Die Nase ist näher an unserer Psyche als Auge oder Ohr. Düfte können die Tore des Gedächtnisses aufstoßen. So beschrieb Marcel Proust, wie der Duft eines Gebäcks, eine wahre Flut von Erinnerungen an seine Kindheit herauf beschwor. Der Geruch verdorbenen Essens löst dagegen unüberwindliche Ekelgefühle aus. Und selbst der schönste Mann, die schönste Frau kann unser Herz nicht erobern, wenn wir sie nicht riechen können.

Duftantennen und Riechzellen

Wie ein Duft das Gehirn beeinflusst, das haben Richard Axel und Linda Buck bis ins molekulare Detail geklärt. Sie teilen sich den Nobelpreis für Medizin und Physiologie 2004 für ihre Arbeiten zu den Duftrezeptoren und der Organisation des Geruchssinnes. Duftrezeptoren, dass sind sozusagen die Antennen, mit denen die Riechzellen in der Nase die Geruchsstoffe wahrnehmen.

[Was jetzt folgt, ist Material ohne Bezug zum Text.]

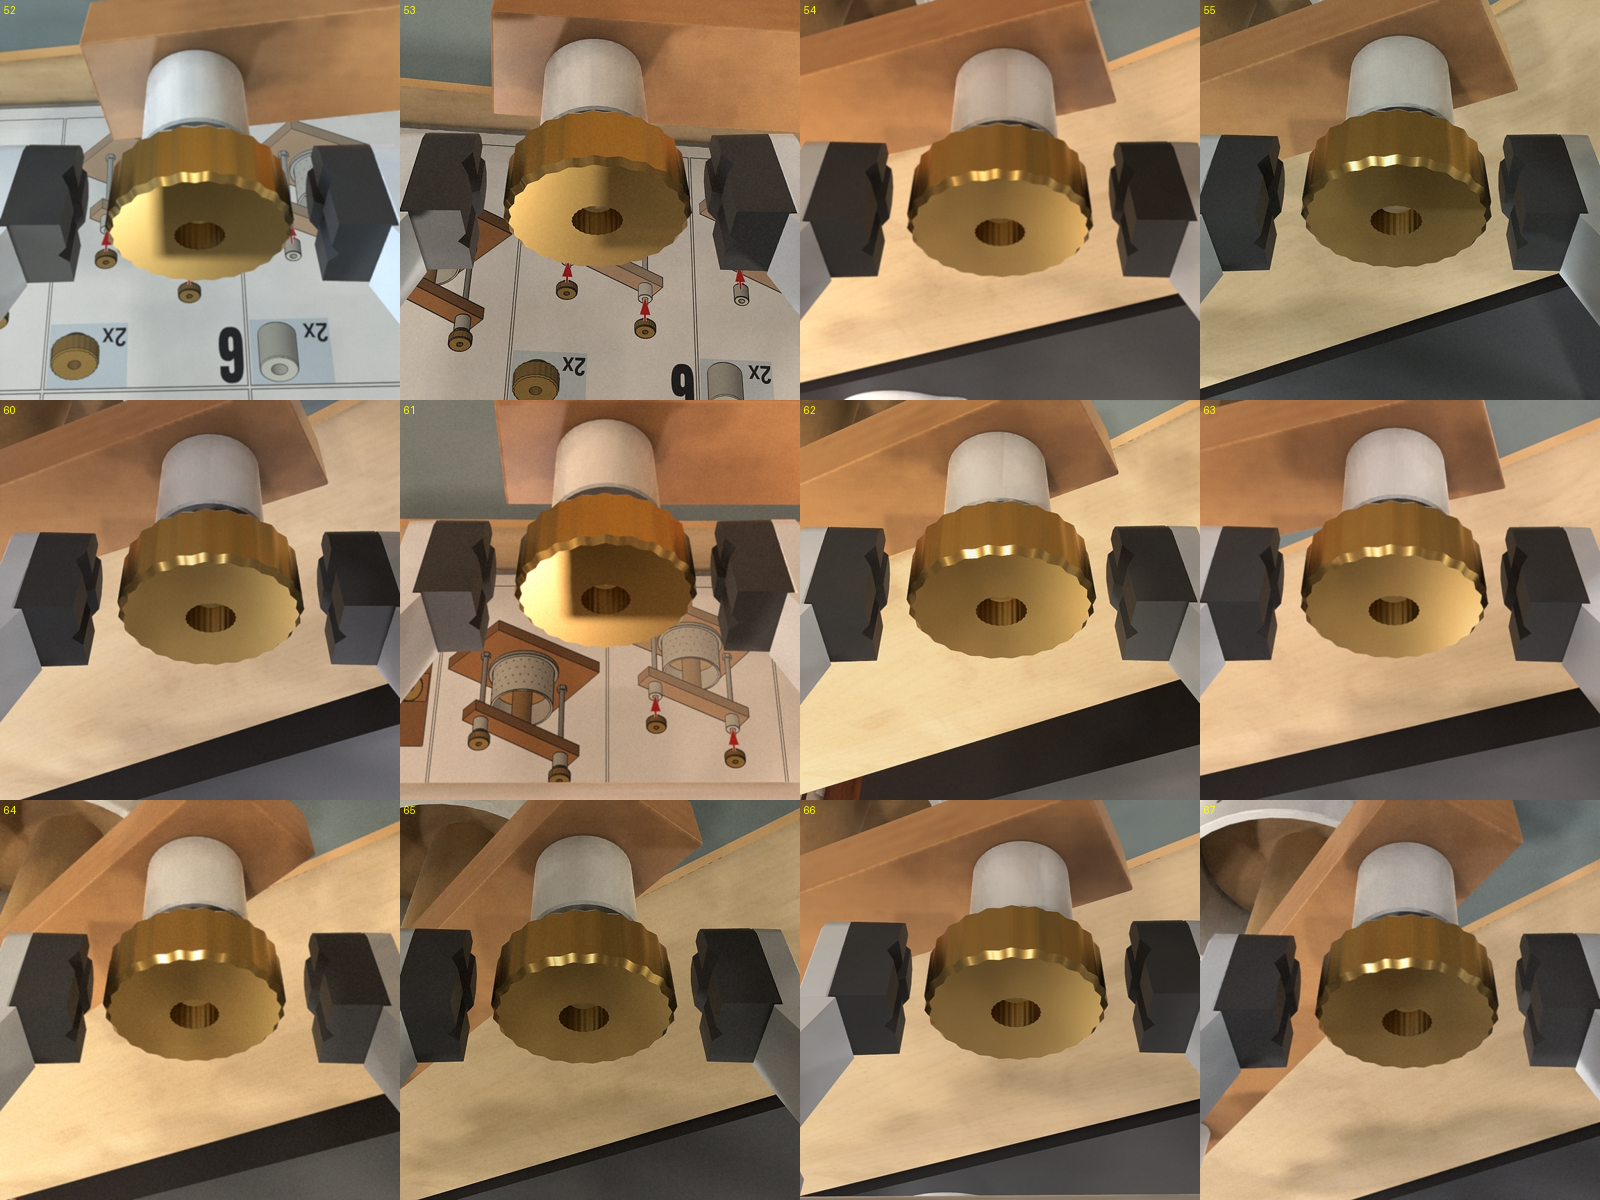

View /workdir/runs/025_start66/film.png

Genmanipulierter Maus und ein normaler Maus
Mäuse haben 1000 eng verwandte GeruchsgeneBild: AP

Richard Axel und Linda Buck haben Anfang der 1990er Jahre nach den Genen für diese Duftantennen gesucht. Zu ihrer Überraschung fanden sie bei der Maus über 1000 solcher Gene, die alle eng verwandt sind. Jede Riechzelle in der Nase einer Maus schaltet nur eines dieser Gene an, enthält nur eine Sorte Duftantenne und kann deshalb nur auf ein ganz enges Spektrum von Geruchsstoffen reagieren. Das konnten die beiden Neurowissenschaftler belegen, in dem sie einzelne Riechzellen verschiedenen Düften anboten und dann deren elektrische Reaktion beobachteten.

Gemeinsame Antwortmuster

Die Sensoren in der Nase sind außerordentlich empfindlich. Ein bestimmter Orangenduftstoff und ein Element des Schweißgeruches unterscheiden sich nur an einer kleinen Molekülgruppe, und doch binden sie sich an verschiedene Duftantennen und lösen ganz unterschiedliche Eindrücke aus. Es ist aber nicht so, dass jeder Duftrezeptor einen bestimmten Geruch wahrnimmt. Das geht schon rein rechnerisch nicht. Der Mensch hat deutlich weniger Duftrezeptoren als die Maus und kann doch etwa 10.000 Gerüche unterscheiden. Für die Wahrnehmung kommt es nicht auf die Aktivität eines einzelnen Duftrezeptors an, sondern auf das gemeinsame Antwortmuster aller Riechzellen.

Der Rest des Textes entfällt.